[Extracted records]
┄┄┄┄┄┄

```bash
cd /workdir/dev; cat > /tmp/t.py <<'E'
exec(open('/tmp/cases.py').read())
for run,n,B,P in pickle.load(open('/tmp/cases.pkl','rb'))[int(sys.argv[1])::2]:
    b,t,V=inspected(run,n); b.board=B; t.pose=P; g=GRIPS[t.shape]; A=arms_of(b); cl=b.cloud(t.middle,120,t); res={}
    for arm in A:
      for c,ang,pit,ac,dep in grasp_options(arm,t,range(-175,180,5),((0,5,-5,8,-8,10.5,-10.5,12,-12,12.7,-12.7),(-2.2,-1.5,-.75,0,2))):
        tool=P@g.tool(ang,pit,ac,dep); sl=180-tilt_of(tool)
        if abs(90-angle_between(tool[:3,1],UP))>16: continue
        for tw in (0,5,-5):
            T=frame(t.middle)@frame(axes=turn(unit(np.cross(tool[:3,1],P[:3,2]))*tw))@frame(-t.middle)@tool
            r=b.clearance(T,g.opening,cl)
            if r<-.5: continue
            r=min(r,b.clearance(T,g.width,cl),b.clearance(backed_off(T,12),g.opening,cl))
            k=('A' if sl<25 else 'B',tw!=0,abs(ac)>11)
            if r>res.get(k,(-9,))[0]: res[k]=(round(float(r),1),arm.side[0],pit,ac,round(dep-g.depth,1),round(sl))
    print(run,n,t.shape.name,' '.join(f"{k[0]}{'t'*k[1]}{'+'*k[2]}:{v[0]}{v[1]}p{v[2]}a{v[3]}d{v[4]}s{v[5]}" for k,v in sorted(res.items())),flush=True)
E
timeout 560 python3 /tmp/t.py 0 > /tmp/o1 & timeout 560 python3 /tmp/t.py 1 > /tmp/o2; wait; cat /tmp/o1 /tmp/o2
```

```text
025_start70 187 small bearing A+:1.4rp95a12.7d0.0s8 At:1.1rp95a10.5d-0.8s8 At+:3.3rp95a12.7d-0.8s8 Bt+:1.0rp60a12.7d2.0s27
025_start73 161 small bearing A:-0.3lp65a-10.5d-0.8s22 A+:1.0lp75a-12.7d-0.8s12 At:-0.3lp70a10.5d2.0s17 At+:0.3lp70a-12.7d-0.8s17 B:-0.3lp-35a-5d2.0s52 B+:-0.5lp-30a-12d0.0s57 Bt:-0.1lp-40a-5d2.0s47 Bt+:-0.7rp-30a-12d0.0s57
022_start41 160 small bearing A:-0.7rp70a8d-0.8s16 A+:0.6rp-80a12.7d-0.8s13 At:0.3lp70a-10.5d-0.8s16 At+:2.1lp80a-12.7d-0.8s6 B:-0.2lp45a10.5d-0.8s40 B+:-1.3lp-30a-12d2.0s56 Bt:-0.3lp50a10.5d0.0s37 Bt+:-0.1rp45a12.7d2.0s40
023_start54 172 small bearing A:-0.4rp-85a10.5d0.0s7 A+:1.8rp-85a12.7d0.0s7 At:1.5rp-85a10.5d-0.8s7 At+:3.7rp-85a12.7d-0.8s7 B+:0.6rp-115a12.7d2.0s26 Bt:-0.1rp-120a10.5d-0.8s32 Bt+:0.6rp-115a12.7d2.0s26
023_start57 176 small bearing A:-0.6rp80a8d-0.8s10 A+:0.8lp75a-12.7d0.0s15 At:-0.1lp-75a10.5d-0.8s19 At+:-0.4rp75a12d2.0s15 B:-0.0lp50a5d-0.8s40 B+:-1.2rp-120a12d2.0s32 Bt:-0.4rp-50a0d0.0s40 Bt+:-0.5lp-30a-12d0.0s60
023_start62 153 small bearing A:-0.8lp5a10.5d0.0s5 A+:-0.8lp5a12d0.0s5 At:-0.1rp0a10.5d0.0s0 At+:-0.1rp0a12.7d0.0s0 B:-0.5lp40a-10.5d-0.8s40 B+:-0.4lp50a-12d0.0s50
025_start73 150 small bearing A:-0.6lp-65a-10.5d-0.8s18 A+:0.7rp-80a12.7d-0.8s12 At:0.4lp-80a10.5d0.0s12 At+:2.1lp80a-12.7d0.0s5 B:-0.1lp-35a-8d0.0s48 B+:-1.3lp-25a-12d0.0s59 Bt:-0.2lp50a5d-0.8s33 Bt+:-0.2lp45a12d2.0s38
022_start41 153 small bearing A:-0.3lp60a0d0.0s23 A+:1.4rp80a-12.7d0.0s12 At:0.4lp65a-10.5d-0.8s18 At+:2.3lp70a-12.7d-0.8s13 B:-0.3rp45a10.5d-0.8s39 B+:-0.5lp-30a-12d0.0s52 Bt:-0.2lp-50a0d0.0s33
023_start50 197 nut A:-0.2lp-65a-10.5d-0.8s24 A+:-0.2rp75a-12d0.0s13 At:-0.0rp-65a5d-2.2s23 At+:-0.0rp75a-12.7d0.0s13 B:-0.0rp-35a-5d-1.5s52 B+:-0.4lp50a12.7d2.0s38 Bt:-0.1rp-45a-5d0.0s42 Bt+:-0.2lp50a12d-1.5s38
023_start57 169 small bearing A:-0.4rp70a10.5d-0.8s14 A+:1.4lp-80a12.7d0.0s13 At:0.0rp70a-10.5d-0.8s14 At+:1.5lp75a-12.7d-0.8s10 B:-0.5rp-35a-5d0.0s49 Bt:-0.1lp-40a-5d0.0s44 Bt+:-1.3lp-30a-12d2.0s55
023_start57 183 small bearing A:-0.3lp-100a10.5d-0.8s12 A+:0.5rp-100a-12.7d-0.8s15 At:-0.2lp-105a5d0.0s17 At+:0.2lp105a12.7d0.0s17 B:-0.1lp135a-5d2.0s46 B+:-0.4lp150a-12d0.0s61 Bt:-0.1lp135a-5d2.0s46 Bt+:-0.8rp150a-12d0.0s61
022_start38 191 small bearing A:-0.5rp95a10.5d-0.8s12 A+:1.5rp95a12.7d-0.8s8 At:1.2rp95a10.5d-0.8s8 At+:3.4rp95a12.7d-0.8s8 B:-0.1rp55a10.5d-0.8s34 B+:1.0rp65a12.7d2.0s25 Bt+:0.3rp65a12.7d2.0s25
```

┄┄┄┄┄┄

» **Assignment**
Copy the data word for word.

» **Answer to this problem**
```bash
cd /workdir/dev; cat > /tmp/t.py <<'E'
exec(open('/tmp/cases.py').read())
for run,n,B,P in pickle.load(open('/tmp/cases.pkl','rb'))[int(sys.argv[1])::2]:
    b,t,V=inspected(run,n); b.board=B; t.pose=P; g=GRIPS[t.shape]; A=arms_of(b); cl=b.cloud(t.middle,120,t); res={}
    for arm in A:
      for c,ang,pit,ac,dep in grasp_options(arm,t,range(-175,180,5),((0,5,-5,8,-8,10.5,-10.5,12,-12,12.7,-12.7),(-2.2,-1.5,-.75,0,2))):
        tool=P@g.tool(ang,pit,ac,dep); sl=180-tilt_of(tool)
        if abs(90-angle_between(tool[:3,1],UP))>16: continue
        for tw in (0,5,-5):
            T=frame(t.middle)@frame(axes=turn(unit(np.cross(tool[:3,1],P[:3,2]))*tw))@frame(-t.middle)@tool
            r=b.clearance(T,g.opening,cl)
            if r<-.5: continue
            r=min(r,b.clearance(T,g.width,cl),b.clearance(backed_off(T,12),g.opening,cl))
            k=('A' if sl<25 else 'B',tw!=0,abs(ac)>11)
            if r>res.get(k,(-9,))[0]: res[k]=(round(float(r),1),arm.side[0],pit,ac,round(dep-g.depth,1),round(sl))
    print(run,n,t.shape.name,' '.join(f"{k[0]}{'t'*k[1]}{'+'*k[2]}:{v[0]}{v[1]}p{v[2]}a{v[3]}d{v[4]}s{v[5]}" for k,v in sorted(res.items())),flush=True)
E
timeout 560 python3 /tmp/t.py 0 > /tmp/o1 & timeout 560 python3 /tmp/t.py 1 > /tmp/o2; wait; cat /tmp/o1 /tmp/o2
```

```text
025_start70 187 small bearing A+:1.4rp95a12.7d0.0s8 At:1.1rp95a10.5d-0.8s8 At+:3.3rp95a12.7d-0.8s8 Bt+:1.0rp60a12.7d2.0s27
025_start73 161 small bearing A:-0.3lp65a-10.5d-0.8s22 A+:1.0lp75a-12.7d-0.8s12 At:-0.3lp70a10.5d2.0s17 At+:0.3lp70a-12.7d-0.8s17 B:-0.3lp-35a-5d2.0s52 B+:-0.5lp-30a-12d0.0s57 Bt:-0.1lp-40a-5d2.0s47 Bt+:-0.7rp-30a-12d0.0s57
022_start41 160 small bearing A:-0.7rp70a8d-0.8s16 A+:0.6rp-80a12.7d-0.8s13 At:0.3lp70a-10.5d-0.8s16 At+:2.1lp80a-12.7d-0.8s6 B:-0.2lp45a10.5d-0.8s40 B+:-1.3lp-30a-12d2.0s56 Bt:-0.3lp50a10.5d0.0s37 Bt+:-0.1rp45a12.7d2.0s40
023_start54 172 small bearing A:-0.4rp-85a10.5d0.0s7 A+:1.8rp-85a12.7d0.0s7 At:1.5rp-85a10.5d-0.8s7 At+:3.7rp-85a12.7d-0.8s7 B+:0.6rp-115a12.7d2.0s26 Bt:-0.1rp-120a10.5d-0.8s32 Bt+:0.6rp-115a12.7d2.0s26
023_start57 176 small bearing A:-0.6rp80a8d-0.8s10 A+:0.8lp75a-12.7d0.0s15 At:-0.1lp-75a10.5d-0.8s19 At+:-0.4rp75a12d2.0s15 B:-0.0lp50a5d-0.8s40 B+:-1.2rp-120a12d2.0s32 Bt:-0.4rp-50a0d0.0s40 Bt+:-0.5lp-30a-12d0.0s60
023_start62 153 small bearing A:-0.8lp5a10.5d0.0s5 A+:-0.8lp5a12d0.0s5 At:-0.1rp0a10.5d0.0s0 At+:-0.1rp0a12.7d0.0s0 B:-0.5lp40a-10.5d-0.8s40 B+:-0.4lp50a-12d0.0s50
025_start73 150 small bearing A:-0.6lp-65a-10.5d-0.8s18 A+:0.7rp-80a12.7d-0.8s12 At:0.4lp-80a10.5d0.0s12 At+:2.1lp80a-12.7d0.0s5 B:-0.1lp-35a-8d0.0s48 B+:-1.3lp-25a-12d0.0s59 Bt:-0.2lp50a5d-0.8s33 Bt+:-0.2lp45a12d2.0s38
022_start41 153 small bearing A:-0.3lp60a0d0.0s23 A+:1.4rp80a-12.7d0.0s12 At:0.4lp65a-10.5d-0.8s18 At+:2.3lp70a-12.7d-0.8s13 B:-0.3rp45a10.5d-0.8s39 B+:-0.5lp-30a-12d0.0s52 Bt:-0.2lp-50a0d0.0s33
023_start50 197 nut A:-0.2lp-65a-10.5d-0.8s24 A+:-0.2rp75a-12d0.0s13 At:-0.0rp-65a5d-2.2s23 At+:-0.0rp75a-12.7d0.0s13 B:-0.0rp-35a-5d-1.5s52 B+:-0.4lp50a12.7d2.0s38 Bt:-0.1rp-45a-5d0.0s42 Bt+:-0.2lp50a12d-1.5s38
023_start57 169 small bearing A:-0.4rp70a10.5d-0.8s14 A+:1.4lp-80a12.7d0.0s13 At:0.0rp70a-10.5d-0.8s14 At+:1.5lp75a-12.7d-0.8s10 B:-0.5rp-35a-5d0.0s49 Bt:-0.1lp-40a-5d0.0s44 Bt+:-1.3lp-30a-12d2.0s55
023_start57 183 small bearing A:-0.3lp-100a10.5d-0.8s12 A+:0.5rp-100a-12.7d-0.8s15 At:-0.2lp-105a5d0.0s17 At+:0.2lp105a12.7d0.0s17 B:-0.1lp135a-5d2.0s46 B+:-0.4lp150a-12d0.0s61 Bt:-0.1lp135a-5d2.0s46 Bt+:-0.8rp150a-12d0.0s61
022_start38 191 small bearing A:-0.5rp95a10.5d-0.8s12 A+:1.5rp95a12.7d-0.8s8 At:1.2rp95a10.5d-0.8s8 At+:3.4rp95a12.7d-0.8s8 B:-0.1rp55a10.5d-0.8s34 B+:1.0rp65a12.7d2.0s25 Bt+:0.3rp65a12.7d2.0s25
```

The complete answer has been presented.